30 Australian energy, engineering, economic and environmental experts have jointly called on the Prime Minister and NSW Premier to delay final approval of the Snowy 2.0 pumped storage project pending an independent review into its environmental impact on the Kosciuszko National Park.
Some notable group (the Group) members include Steve Blume, President of the Smart Energy Council and Director of the Australian Institute of Energy, Dan Cass, Energy Policy and Regulatory Lead at the Australia Institute, John Harris from the UNSW Centre for Ecosystem Science, and Ted Woodley, former Managing Director of Energy Australia.
The Group, corralled by the National Parks Association of NSW, published an Open Letter in which they wrote: “It is now evident that Snowy 2.0 will cost many times its initial estimate, not deliver its claimed benefits and permanently damage Kosciuszko National Park to an unprecedented extent.”
“Snowy 2.0 is not as it has been publicly portrayed,” the Open Letter continued. “There are many alternatives that are more efficient, cheaper, quicker to construct, and incur less (sic) emissions and environmental impacts.”
Despite the obvious lack of grammar experts in the Group, they have some points. For instance, despite the massive project being the brainchild of a Commonwealth Government Corporation, it has not been subjected to any independent scrutiny. Nor, claims the Group, has Snowy Hydro complied with the Environmental Planning and Assessment Regulation 2000, requiring an analysis of feasible alternatives. And, in fact, Snowy Hydro has had to apply for an exemption from the NSW Biosecurity Act to circumvent such illegal actions as the transfer of pest fish, diseases and weeds around the Snowy Scheme and downstream rivers, affecting the marine environment of the snowy region.

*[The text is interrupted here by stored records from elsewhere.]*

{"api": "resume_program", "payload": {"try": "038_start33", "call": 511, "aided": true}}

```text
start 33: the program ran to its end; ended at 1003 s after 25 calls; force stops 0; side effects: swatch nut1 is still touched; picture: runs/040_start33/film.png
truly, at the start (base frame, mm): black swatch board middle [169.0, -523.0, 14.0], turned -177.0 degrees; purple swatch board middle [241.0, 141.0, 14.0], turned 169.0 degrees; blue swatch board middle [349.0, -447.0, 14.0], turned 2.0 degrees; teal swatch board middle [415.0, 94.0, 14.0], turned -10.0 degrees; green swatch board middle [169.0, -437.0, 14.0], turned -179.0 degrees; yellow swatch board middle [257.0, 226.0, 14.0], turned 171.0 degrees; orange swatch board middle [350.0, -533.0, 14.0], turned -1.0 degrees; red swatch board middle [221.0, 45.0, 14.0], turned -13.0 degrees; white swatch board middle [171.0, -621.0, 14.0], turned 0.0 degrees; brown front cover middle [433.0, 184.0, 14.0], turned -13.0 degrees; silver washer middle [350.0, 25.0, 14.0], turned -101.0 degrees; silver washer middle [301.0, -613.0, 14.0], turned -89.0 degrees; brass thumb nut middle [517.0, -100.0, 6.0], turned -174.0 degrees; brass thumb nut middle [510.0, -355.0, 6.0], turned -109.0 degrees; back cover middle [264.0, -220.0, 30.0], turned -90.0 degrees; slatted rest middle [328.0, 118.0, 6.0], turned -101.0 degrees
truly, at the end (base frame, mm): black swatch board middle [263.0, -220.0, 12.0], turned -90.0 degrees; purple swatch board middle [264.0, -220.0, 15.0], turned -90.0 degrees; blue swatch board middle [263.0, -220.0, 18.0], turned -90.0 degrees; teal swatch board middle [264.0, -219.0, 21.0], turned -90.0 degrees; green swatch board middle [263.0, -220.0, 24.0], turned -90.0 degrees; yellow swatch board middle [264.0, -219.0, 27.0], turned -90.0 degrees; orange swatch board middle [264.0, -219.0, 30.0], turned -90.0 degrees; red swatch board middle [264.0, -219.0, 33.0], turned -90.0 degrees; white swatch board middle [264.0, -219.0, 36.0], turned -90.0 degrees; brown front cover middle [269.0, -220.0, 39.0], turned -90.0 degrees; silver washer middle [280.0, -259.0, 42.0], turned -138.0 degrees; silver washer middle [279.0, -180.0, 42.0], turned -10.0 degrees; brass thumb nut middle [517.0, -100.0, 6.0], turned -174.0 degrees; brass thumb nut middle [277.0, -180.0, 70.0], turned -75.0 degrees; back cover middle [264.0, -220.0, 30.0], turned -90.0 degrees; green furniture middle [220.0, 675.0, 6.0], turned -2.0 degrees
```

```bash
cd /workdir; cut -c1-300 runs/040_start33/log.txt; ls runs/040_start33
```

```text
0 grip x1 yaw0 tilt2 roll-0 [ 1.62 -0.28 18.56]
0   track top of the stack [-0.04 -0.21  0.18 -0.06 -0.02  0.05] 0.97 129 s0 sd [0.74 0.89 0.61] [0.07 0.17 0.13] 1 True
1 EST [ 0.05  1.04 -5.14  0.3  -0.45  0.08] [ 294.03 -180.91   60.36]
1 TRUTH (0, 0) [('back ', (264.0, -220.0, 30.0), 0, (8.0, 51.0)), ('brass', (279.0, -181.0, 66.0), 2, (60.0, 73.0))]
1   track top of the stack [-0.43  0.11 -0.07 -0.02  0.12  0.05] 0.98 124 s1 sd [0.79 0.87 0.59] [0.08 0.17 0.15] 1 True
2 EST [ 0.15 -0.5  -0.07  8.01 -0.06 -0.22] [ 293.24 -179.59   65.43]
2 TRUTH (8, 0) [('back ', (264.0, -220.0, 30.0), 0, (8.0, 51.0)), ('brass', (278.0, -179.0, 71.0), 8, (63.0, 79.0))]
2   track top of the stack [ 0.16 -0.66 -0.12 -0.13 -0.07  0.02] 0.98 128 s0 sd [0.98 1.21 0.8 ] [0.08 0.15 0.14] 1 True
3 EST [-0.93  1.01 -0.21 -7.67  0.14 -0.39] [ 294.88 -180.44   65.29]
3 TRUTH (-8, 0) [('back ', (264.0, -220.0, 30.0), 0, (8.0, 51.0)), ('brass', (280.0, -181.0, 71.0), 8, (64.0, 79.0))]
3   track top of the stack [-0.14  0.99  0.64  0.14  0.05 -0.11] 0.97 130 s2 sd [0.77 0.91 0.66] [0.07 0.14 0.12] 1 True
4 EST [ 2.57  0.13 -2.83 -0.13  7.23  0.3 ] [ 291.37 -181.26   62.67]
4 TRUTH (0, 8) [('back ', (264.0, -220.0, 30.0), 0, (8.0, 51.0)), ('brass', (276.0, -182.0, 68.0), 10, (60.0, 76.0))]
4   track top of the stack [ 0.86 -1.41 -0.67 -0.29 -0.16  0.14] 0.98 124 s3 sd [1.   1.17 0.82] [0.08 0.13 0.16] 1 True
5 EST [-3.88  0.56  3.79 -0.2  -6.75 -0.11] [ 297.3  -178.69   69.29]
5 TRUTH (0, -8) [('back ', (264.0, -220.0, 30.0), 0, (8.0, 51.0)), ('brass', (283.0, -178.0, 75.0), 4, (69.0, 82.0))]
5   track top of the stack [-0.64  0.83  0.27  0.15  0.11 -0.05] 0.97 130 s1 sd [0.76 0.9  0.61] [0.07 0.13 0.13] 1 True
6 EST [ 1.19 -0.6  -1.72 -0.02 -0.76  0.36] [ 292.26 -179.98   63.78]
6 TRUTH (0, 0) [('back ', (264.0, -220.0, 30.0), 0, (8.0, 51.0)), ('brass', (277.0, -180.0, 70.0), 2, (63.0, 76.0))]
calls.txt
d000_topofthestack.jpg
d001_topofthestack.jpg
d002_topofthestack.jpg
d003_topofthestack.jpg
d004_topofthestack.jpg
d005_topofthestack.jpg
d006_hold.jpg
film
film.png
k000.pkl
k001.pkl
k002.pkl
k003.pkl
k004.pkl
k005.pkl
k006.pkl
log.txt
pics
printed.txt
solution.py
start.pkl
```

The Group claims that around 40% of Snowy 2.0’s remote source energy will be lost before it even gets to the consumer. This is due to the unprecedented distance between Snowy’s reservoirs (27km) and its remoteness from load centres and generators. The Group claims other options such as batteries connected to rooftop solar panels would be far more economical.
The Group also claims the huge transmission works required to connect Snowy to the grid are over-the-top and that a major energy storage system must be closer to Sydney and Melbourne. This claim is hard to back-up considering enormous transmission upgrades are widely considered necessary if the NEM is to move into the clean energy 21st Century. Also, there is much to say for the case of distributed energy and energy storage, which does not require load centre proximity, indeed, its inherent stability is built of not having vulnerable centrality.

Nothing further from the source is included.